I understand that there will never be enough money, that things will not unfold perfectly, that mistakes will be made. It’s what happens in high intensity situations that involve so many unknowns and so many divisions. I see a broken and damaged island and I feel the hurt.
On the heels of an unexpected barrier involving old slave laws that I still don’t understand, it all feels a little hopeless.
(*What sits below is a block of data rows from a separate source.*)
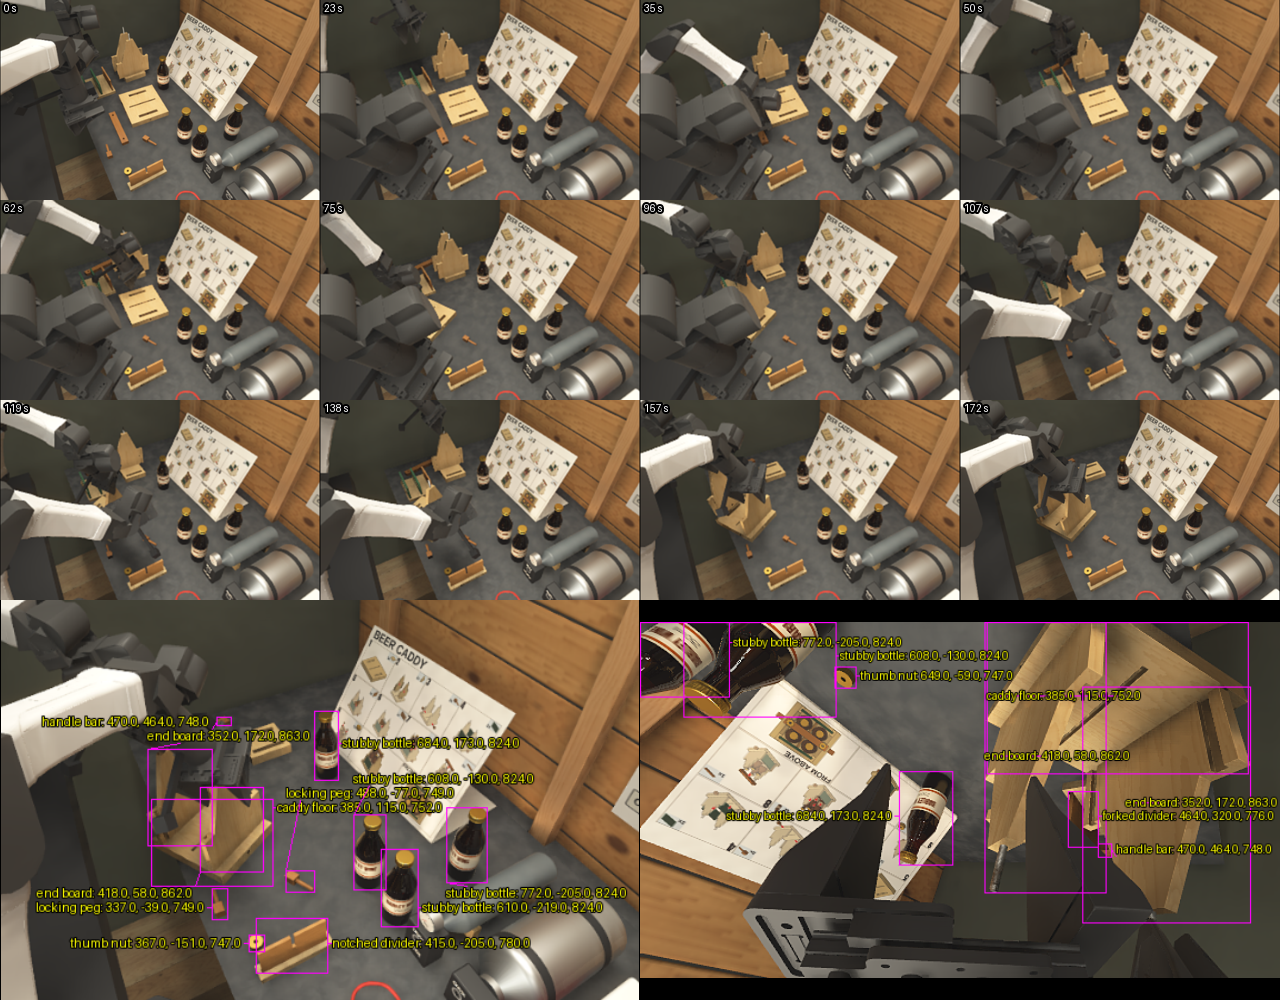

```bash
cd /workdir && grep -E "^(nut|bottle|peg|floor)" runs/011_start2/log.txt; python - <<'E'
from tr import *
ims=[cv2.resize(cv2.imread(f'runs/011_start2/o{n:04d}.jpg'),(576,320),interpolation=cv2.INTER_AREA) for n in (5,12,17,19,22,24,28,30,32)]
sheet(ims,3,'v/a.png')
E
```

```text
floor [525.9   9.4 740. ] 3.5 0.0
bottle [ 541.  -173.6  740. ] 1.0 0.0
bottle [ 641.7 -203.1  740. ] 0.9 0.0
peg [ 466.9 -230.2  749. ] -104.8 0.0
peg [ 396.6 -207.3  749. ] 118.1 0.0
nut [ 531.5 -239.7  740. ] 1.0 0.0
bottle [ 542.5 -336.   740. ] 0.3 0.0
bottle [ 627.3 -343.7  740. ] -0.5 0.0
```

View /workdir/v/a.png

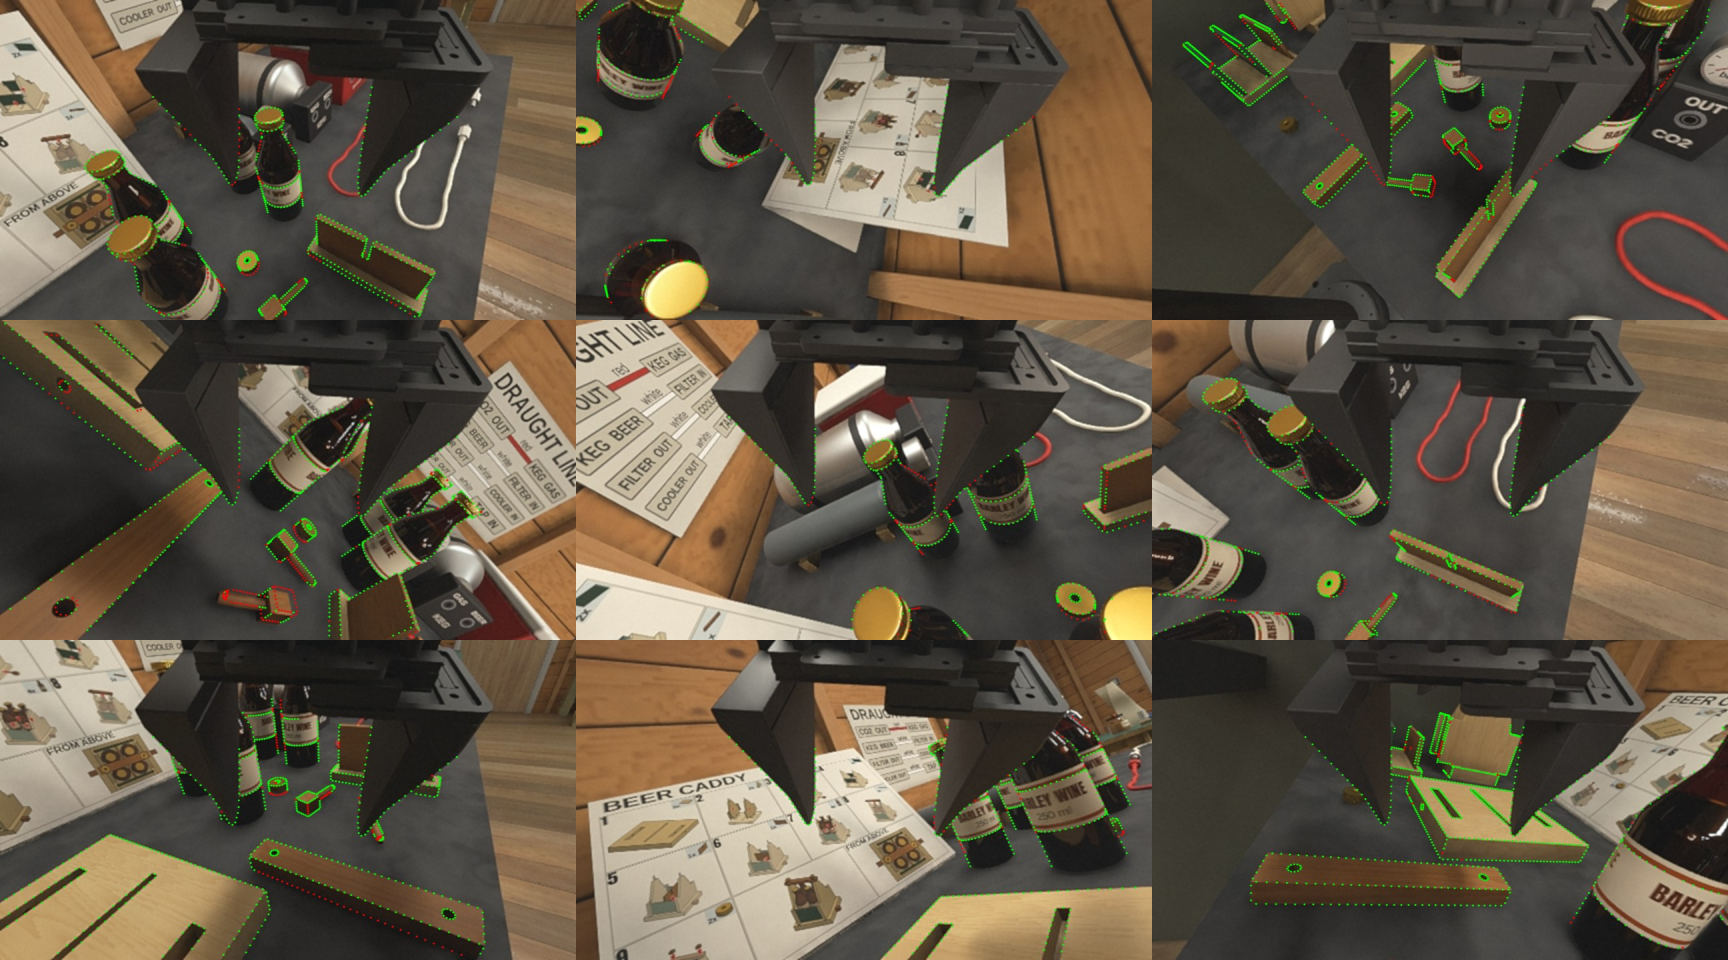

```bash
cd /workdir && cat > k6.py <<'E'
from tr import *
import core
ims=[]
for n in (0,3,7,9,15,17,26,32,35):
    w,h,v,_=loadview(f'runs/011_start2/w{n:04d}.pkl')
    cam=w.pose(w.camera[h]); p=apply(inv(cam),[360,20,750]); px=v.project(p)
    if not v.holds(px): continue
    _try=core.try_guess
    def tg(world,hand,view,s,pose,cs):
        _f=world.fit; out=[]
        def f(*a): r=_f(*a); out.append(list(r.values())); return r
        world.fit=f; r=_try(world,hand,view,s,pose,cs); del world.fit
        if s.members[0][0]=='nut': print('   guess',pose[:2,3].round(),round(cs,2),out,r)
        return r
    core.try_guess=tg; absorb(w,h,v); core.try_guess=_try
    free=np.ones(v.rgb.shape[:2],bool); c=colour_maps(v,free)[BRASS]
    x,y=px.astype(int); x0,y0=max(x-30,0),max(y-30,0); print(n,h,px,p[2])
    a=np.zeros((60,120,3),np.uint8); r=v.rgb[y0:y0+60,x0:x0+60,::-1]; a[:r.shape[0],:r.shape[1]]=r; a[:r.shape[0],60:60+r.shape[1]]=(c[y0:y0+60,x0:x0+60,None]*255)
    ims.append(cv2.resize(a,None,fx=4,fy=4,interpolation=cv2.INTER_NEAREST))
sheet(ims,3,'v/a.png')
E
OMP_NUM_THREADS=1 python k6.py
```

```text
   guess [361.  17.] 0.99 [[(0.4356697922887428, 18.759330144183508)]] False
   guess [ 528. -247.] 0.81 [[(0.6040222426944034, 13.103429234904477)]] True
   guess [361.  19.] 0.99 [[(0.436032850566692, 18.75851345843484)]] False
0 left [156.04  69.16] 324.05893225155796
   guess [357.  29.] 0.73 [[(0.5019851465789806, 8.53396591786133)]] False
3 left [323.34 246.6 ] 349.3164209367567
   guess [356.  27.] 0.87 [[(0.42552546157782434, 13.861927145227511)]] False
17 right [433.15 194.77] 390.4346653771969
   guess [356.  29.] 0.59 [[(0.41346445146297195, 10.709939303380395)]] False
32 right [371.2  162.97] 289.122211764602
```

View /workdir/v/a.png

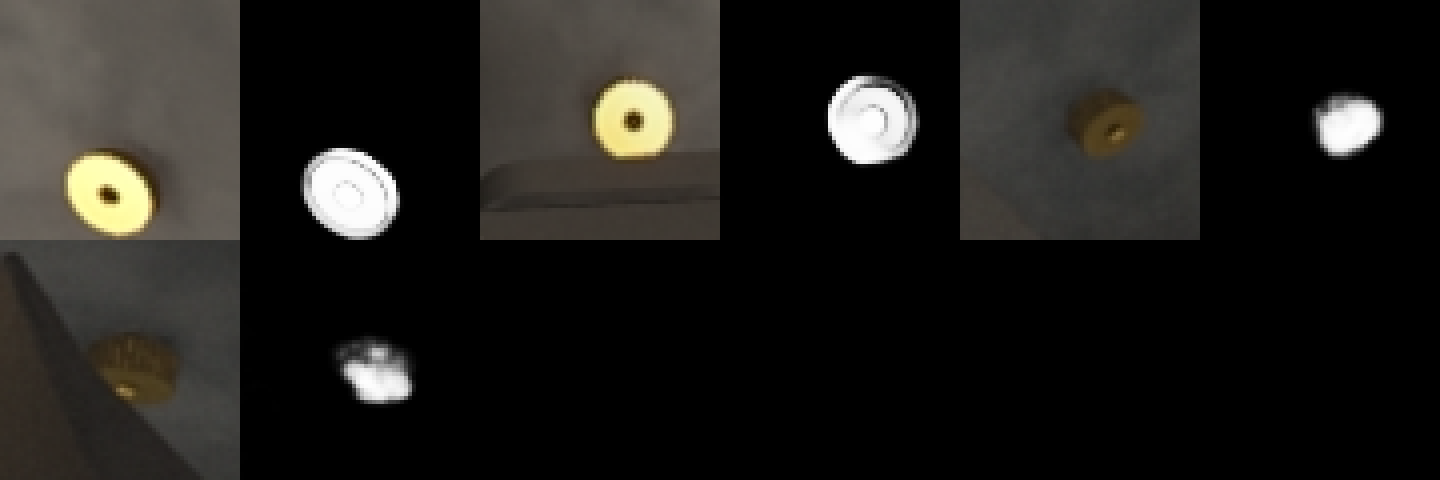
But on a baseball field, dirt on my knees, with home plate right in front of me, there is hope. Some Little League baseball players with dreams in their hearts are going to hit their first home runs right there. It’s hope. It’s powerful. We can’t afford to forget Puerto Rico, because this is our country right now. And our country needs the hope that comes with a true and focused recovery that will be decades in the making.
The only thing left to say is, “I’ve got your six.”